= Archbishop Jonathan Blake =

British archbishop

Jonathan Clive Blake (born 1956) is a British archbishop of the Open Episcopal Church, activist, author, most known for conducting the first gay wedding blessing on Richard and Judy's prime time TV programme This Morning, conducting the wedding blessing for the late media personality, Jade Goody, campaigning for equal marriage, becoming the "country's first freelance vicar" celebrating sacramental services in people's homes and the community, and conducting the first baptism on top of Mount Snowdon. co-consecrating the first female bishops in England, Elizabeth Stuart, in Scotland, in Northumbria, and Wales, and offering the Mass to all by post. He has also attained over 100,000 followers on TikTok as of September 2026.

== Late priesthood and Open Episcopal Church ==
Blake co-founded the Open Episcopal Church alongside Bishop Richard Palmer and Bishop Michael Wilson on 10 November 2001. He had severed his denominational ties to the Church of England via effecting a Deed of relinquishment.

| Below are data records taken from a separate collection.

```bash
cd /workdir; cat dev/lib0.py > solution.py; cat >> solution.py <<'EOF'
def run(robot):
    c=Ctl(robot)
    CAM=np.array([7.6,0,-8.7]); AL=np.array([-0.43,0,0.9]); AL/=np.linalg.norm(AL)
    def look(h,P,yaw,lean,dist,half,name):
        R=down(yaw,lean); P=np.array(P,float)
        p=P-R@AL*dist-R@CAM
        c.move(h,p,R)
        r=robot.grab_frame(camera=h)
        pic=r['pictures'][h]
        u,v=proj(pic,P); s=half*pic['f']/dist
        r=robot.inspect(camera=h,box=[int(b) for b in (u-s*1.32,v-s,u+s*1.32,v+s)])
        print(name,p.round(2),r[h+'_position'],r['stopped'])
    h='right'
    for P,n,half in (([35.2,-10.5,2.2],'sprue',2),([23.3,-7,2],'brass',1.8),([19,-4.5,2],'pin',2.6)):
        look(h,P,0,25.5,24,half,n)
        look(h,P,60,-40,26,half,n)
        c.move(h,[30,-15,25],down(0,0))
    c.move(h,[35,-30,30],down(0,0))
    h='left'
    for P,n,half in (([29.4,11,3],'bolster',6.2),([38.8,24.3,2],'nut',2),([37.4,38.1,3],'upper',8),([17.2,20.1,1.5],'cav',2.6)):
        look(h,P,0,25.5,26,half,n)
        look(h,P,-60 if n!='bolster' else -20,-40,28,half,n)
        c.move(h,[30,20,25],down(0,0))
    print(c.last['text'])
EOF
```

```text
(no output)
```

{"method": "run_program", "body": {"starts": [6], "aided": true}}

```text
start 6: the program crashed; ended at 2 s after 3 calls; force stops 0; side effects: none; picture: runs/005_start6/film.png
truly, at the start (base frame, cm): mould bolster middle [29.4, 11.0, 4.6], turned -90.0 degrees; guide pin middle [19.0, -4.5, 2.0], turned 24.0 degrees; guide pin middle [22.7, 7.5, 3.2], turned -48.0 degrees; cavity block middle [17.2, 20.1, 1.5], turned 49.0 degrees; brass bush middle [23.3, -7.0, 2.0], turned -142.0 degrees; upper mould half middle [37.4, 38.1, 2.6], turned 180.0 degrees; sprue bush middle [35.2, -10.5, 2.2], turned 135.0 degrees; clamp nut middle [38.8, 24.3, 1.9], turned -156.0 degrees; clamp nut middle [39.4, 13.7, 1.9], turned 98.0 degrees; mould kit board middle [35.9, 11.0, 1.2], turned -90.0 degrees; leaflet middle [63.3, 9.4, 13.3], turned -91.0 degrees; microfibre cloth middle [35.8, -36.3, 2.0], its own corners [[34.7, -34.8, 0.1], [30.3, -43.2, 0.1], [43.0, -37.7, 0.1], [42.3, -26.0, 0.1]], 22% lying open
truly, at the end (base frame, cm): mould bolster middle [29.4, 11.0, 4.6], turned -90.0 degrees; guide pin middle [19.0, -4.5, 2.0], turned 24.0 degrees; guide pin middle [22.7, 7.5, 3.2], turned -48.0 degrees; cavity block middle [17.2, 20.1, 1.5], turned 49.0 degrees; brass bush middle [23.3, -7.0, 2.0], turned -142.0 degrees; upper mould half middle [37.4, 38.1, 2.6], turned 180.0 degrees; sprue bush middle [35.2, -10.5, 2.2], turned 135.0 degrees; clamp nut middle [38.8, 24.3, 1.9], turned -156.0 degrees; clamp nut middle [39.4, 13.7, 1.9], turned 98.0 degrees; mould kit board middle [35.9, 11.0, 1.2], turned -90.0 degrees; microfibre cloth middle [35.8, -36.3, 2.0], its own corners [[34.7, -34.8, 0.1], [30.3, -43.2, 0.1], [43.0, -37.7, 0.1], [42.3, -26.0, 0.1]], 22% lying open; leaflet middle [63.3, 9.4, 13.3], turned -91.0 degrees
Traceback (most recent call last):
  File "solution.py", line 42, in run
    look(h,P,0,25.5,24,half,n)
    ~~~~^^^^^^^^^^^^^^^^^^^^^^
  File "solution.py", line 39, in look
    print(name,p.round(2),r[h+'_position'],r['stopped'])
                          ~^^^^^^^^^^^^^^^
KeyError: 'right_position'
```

== Early life and education ==
Archbishop Jonathan Blake was born in 1956 and survived an air flight emergency during his childhood. He taught for one year before gaining his degree at Durham university in 1978. During his undergraduate days he established a shop selling goods from the poorer countries which became a successful aid project that traded for over 25 years and embedded a commitment to Fair Trade into the continuing life of the College.

== Personal life ==
Blake embarked on a hitchhiking journey to Calcutta, that saw him tear-gassed in Teheran and seized by machine gun-toting guards in Kabul. He escaped an attempt on his life while in India. Upon his return, he completed his training in Nottingham. In 1991, he was convicted of Criminal Damage for a Gulf War Protest losing his appeal, and meeting with the Pope about inter-faith work and peace. In 1997, he wrote "For God's Sake Don't Go To Church", which highlights the dangers of getting involved in dogmatic religion. In the same year, he nailed 95 theses to the door of Canterbury Cathedral, calling for reform of the Church, akin to Martin Luther, for which he was arrested but not charged. He is married to Annette and they have three children. In 2009, he accused the police of assault. In 2014 he wrote "That Old Devil Called God Again". In 2021 he wrote a collection of children's stories, illustrated by Catherine Daw "The Tales of Henry the Lovable Hedgehog" and since has published an inclusive version of the New Testament, Psalms Book of Common Prayer, and an Inclusive Book of Meditation and Readings. and his latest, "Replacing God, Religion and Christianity with Love".

== Altruist acts ==
Blake volunteered as a Samaritan, smuggled Bibles and goods to Christians behind the 'Iron Curtain' with the Christian Mission to the Communist World. He worked with Mother Teresa's Missionaries of Charity in Calcutta, India, in the Home for the Dying and in the slums. At 21, he raised over £20,000, using a quarter for direct relief work and investing the remaining £15,500 through the Church of North India in a trust to fund a T.B. hospital for women in Howrah. In 1985, he highlighted the plight of the homeless by sleeping on the streets during 'One World Week'. He was elected onto the Executive Committee of the World Conference on Religion and Peace, as the International Youth Co-ordinator, at their fourth World Assembly in Nairobi and travelled to Pakistan, and across Europe to promote inter-faith initiatives for peace and justice. In 1987, he organized and led an international group of fifty young people from twelve different faiths on a journey of reconciliation from London to Auschwitz and then to Moscow. He volunteered as a Relate, Marriage Guidance Counsellor and an Independent Custody Visitor. He worked with the homeless, accommodating them from the streets, even in his own home. He has been putting up Christmas lights since 2002, at first for Save the Children, but since 2019, to install water in four Gambian villages (5 by mid 2025), as well as to provide school supplies, sports equipment and shoes, and raising so far £90,000. He was awarded a Just Giving fundraising hero certificate in 2025.

== Religious History ==
Blake was ordained a priest for the Church of England in 1982. He served within the Church of England for over eleven years. He worked as a Curate in Bradford, where he wrote the lyrics for and produced a musical on the life of Saint Francis of Assisi, which was performed at the University theatre, as well as performing as the voice of Jesus (broadcast over the speakers) to accompany the one acting, silently, as Jesus, in the city's Open Air Easter Passion, and Rochester, where, as Chaplain, he began the first inter-faith chapel at St Bartholomew's Hospital. He was the Vicar of Barnehurst for 5 years, overseeing a major building development. He served as Director of the Week of Prayer for World Peace. Blake was consecrated a bishop in 2000 and elected Archbishop in 2006.